Most all atom-defined structures that have been built to date have been held together by extremely weak bonds and are therefore unstable at room temperature. Moreover, most systems of study have been fabricated on metal substrates that entirely mask any interesting electronic
properties of atomic (or molecular) assemblies. Patterned atomic dangling bonds on an
otherwise Hydrogen-terminated silicon surface are robust and unchanging to over 200 C and
offer useful electronic properties.
This area was pioneered largely by Joseph Lyding more than 2 decades ago. Many (many!) challenges stood in the way of tests and applications in this area. Over the last 20 years we have doggedly pursued and overcome innumerable fabrication and measurement issues related to
dangling bonds and as well have come to greatly advance understanding of the relations among
dangling bonds and of those with bulk silicon. Crucially, we recognize and utilize the gap-state
character of dangling bond structures to make 2D surface circuits that are isolated from the bulk – or if desired – connected with spatial and temporal control. Operation of binary atomic silicon logic gates and a binary wire have been demonstrated. These are derived from earlier, nonatomic,
field-controlled computing ideas developed by Lent, Snider, Porod and others at Notre
Dame. Our atomic building blocks retain fast, low power qualities while removing a cryogenic
operation requirement and while also providing unprecedented variance-free devices.

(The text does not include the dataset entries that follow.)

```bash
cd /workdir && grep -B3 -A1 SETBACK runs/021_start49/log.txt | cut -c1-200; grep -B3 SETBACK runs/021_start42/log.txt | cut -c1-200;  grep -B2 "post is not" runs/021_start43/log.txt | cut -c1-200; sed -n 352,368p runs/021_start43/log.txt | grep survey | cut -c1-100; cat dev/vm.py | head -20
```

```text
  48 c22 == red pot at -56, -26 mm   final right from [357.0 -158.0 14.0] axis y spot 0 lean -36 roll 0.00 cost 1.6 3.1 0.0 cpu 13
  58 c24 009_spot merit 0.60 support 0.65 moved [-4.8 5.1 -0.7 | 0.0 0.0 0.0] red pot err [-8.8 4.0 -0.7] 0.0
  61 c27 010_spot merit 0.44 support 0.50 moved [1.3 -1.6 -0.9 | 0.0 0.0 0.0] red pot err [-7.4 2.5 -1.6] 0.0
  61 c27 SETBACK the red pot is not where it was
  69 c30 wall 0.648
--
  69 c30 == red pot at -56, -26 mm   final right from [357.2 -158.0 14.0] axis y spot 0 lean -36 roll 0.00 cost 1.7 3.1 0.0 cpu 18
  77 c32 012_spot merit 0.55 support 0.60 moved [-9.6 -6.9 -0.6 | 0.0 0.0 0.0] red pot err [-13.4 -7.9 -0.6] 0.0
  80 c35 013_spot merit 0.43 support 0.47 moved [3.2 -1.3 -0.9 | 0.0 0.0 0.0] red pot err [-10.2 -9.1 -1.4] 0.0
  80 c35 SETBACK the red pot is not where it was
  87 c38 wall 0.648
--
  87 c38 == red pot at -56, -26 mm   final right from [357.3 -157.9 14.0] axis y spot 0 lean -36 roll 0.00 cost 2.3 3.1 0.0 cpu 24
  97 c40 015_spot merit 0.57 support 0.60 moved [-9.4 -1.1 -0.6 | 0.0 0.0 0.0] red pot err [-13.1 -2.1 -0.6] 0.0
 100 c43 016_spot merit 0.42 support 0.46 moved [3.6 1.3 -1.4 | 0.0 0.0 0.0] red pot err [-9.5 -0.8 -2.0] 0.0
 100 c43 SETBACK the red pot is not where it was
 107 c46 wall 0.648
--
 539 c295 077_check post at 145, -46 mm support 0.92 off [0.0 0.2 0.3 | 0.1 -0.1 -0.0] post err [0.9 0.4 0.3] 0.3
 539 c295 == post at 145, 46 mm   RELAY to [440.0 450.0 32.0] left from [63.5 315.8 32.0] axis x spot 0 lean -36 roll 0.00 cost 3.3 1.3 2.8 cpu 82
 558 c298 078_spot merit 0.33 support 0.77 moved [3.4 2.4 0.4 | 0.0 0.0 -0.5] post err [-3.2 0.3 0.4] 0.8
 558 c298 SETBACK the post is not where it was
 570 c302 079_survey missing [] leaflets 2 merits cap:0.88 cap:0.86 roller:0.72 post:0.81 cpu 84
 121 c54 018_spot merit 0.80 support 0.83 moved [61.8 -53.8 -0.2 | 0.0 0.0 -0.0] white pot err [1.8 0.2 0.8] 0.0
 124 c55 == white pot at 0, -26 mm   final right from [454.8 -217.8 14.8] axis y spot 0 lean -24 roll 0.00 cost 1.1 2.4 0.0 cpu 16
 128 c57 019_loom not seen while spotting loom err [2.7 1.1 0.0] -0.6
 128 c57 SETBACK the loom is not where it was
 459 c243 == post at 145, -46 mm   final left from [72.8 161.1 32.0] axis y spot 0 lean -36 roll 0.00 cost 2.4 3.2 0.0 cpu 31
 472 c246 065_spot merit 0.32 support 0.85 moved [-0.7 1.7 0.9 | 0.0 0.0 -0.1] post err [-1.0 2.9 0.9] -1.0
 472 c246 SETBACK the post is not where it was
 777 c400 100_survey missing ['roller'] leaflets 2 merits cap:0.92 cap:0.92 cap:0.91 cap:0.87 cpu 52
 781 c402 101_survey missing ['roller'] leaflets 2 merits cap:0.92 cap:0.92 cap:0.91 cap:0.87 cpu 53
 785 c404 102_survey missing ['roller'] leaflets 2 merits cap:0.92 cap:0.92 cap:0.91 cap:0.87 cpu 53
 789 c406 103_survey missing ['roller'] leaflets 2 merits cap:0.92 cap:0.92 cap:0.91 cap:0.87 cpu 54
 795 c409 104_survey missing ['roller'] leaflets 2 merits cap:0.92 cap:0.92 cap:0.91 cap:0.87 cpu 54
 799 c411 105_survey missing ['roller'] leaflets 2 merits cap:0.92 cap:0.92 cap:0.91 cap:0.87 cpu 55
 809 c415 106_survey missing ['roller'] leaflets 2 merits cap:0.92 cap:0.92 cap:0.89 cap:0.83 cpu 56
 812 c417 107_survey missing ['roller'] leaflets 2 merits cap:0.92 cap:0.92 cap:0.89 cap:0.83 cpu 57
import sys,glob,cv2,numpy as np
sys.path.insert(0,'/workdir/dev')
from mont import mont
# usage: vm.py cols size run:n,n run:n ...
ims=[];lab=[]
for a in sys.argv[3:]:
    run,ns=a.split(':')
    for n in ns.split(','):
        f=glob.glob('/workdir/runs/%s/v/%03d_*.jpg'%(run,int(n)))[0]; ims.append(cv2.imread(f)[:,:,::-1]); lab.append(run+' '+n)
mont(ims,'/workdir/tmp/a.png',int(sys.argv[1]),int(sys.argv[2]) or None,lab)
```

In this talk I will show new results including fabrication and multi-spm-probe characterization of nm-scale silicon wires that are intimately bonded to yet electrically isolated from normal bulk Si. Atom-defined wires and their quantized states will be shown. Also atomic lines that can be switched from covalent to ionic bonding will be shown. New boron in silicon results will
be shown. Atomic wire coupling – perhaps even a “read-out” of atomic dopant will be presented. Qubit, magnetometry, quantum metrology ideas flowing from this might be chatted about in our ad hoc sessions.
The many roles of multi-modal imaging, AI and modeling will be described.